Thursday, 12 July 2018

Nothing new


On the matter of the Chequers Plan, this is where we're let down by our media the most. They indulge in the betrayal narrative because it suits their court scribe approach to politics rather than offering serious analysis. Even a basic knowledge of EU trade tells you this plan won't fly.

Yesterday I sat and listened attentively to Liam Fox speaking to the International Trade Committee. My impression of Fox is a man who has mastered the terminology of trade having a vague conceptual grasp of what it means, but has no concept of trade as a system and is especially naive about how these mechanisms interrelate and the ramifications of each deal on the next.
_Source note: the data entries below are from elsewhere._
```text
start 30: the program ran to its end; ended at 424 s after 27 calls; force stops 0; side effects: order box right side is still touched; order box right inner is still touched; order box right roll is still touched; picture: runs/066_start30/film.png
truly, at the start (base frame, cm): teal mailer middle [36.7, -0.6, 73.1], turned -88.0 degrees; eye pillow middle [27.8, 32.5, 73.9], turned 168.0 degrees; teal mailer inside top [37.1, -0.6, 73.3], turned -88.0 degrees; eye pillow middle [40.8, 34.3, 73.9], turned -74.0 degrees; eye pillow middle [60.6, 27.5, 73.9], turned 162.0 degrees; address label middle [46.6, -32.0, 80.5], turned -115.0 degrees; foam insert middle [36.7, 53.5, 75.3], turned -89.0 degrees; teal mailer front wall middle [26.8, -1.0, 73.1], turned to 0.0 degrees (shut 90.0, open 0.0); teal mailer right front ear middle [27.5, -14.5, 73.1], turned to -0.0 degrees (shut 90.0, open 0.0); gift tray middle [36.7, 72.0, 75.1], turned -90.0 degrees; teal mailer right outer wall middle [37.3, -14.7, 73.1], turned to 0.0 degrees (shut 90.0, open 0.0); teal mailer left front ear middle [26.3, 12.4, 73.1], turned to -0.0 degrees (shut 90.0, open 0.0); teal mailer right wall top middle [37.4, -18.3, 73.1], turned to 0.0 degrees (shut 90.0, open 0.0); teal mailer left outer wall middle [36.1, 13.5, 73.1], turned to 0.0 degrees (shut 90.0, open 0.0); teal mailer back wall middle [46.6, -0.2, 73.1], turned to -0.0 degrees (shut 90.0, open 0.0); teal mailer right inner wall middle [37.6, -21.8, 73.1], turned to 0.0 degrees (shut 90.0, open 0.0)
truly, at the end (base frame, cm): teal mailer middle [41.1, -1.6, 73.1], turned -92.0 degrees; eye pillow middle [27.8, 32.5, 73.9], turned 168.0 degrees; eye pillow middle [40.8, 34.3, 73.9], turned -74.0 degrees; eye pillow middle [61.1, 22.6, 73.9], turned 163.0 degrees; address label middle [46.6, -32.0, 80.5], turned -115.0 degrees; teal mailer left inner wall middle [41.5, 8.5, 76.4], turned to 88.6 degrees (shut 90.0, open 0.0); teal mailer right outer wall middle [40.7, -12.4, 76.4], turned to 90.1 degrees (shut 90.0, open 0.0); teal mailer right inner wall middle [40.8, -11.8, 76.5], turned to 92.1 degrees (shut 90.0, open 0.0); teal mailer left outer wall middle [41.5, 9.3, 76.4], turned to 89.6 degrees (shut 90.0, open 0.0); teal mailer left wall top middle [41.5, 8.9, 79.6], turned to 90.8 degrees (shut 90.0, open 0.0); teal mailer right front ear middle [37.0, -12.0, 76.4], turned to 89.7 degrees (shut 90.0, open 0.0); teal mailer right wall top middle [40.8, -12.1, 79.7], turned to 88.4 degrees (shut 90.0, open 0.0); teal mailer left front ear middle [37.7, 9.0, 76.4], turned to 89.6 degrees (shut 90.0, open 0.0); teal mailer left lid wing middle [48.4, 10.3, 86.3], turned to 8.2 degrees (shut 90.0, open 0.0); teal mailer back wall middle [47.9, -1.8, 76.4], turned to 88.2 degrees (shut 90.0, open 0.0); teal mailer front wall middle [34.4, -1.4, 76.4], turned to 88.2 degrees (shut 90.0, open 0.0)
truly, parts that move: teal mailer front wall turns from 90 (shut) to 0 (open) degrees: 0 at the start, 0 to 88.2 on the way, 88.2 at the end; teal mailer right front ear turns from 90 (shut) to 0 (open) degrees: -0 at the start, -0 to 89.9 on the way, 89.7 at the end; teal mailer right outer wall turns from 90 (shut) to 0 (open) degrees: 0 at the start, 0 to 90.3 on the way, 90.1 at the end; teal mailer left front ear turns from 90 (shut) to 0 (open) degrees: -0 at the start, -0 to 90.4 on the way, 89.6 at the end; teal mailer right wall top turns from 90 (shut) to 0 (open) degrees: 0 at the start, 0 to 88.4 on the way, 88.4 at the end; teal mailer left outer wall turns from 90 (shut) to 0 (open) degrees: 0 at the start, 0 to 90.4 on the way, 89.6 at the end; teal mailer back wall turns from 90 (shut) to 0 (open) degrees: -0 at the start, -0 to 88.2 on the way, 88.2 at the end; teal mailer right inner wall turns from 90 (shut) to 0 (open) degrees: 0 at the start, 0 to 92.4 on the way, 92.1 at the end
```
Fox criticises the increase in G20 non tariff barriers. This being the man who insists we leave the single market resulting in masses of NTBs with our nearest and largest single trading partner. Go figure. Then on the Chequers plan I can say with absolute certainty that it has a zero percent chance of being accepted by Brussels.
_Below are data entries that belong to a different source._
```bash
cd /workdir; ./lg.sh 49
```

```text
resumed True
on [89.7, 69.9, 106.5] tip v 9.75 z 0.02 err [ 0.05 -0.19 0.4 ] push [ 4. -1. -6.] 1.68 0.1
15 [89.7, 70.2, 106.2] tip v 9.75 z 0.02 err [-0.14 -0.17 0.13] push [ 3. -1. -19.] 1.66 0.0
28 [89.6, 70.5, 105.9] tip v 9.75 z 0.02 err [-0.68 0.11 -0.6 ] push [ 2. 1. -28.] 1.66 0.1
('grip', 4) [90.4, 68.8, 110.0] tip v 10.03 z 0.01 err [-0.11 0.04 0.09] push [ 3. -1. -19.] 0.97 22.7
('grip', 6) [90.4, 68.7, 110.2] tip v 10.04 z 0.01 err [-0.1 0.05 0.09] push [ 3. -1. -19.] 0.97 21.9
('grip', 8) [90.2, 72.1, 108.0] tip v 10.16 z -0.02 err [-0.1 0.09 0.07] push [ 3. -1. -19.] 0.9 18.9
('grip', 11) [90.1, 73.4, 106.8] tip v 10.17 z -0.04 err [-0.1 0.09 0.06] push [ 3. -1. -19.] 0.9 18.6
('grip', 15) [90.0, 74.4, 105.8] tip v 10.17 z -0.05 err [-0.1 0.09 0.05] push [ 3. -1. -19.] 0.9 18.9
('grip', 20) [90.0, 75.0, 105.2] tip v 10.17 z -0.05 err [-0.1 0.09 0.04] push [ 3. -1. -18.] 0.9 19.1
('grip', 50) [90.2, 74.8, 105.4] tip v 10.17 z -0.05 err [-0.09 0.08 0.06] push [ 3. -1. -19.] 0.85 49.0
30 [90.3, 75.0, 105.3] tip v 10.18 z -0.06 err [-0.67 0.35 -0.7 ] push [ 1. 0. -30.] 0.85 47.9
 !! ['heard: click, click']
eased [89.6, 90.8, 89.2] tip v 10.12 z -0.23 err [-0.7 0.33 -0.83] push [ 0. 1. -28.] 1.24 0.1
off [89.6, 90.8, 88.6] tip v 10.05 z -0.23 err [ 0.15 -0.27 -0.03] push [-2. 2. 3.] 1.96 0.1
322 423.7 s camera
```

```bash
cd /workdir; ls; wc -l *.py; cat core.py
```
The common rulebook proposed simply does not exist - so it would need to be a bespoke set of rules based on complex rules which don't work independently of the regulatory system they were designed for. Moreover the single market is not a rule book. It is a system.

But our government seems to think it can define the bare minimum set of rules, disregarding everything it doesn't want oblivious to the fact that the single market is an integrated system to preserve standards integrity. It does not do such deals with those who mix and match.

It also presupposes than that goods can be usefully broken out of the single market stack, while also allowing us the ability to diverge for the sake of third party deals. This is a variation of the Legatum nonsense which Brussels already rules out.

And this is without even going into the proposed mechanism for dealing with the customs union aspect - which is so completely issue illiterate it's not even worth mentioning. Nobody on either side of the debate thinks it is practical or grounded in reality.

Meanwhile we have Mr Mogg attempting to scupper an NI solution (pictured above) - which to be fair is an abysmal proposal - but it is the one and only legally compatible option. The EU did not propose it for shits and giggles. They simply followed the logic of the system.

So we are wasting an enormous amount of time and political capital, not to mention column inches, churning over total fabrications and delusions, while whittling down the options to just two. No deal or EEA - the latter being the only proposal that could ever have worked.

Myself and the Leave Alliance have been saying this since long before the referendum yet for all the collective efforts of the think tanks and industry associations they have totally failed to grasp the issues, producing total garbage. They can do that because they have prestige.

What we needed was a media capable of understanding the issues and ripping apart not only the politicians but also the self-appointed experts and wonks. But instead we have a pack of court eunuchs lacking any intellectual curiosity or journalistic vitality.

Perhaps now the football is over our media will grudgingly return to matter of importance but for all the value they add they may as well not bother. They will drift from one trivial confrontation to the next learning nothing as they go. This has to get a whole lot worse before it gets better.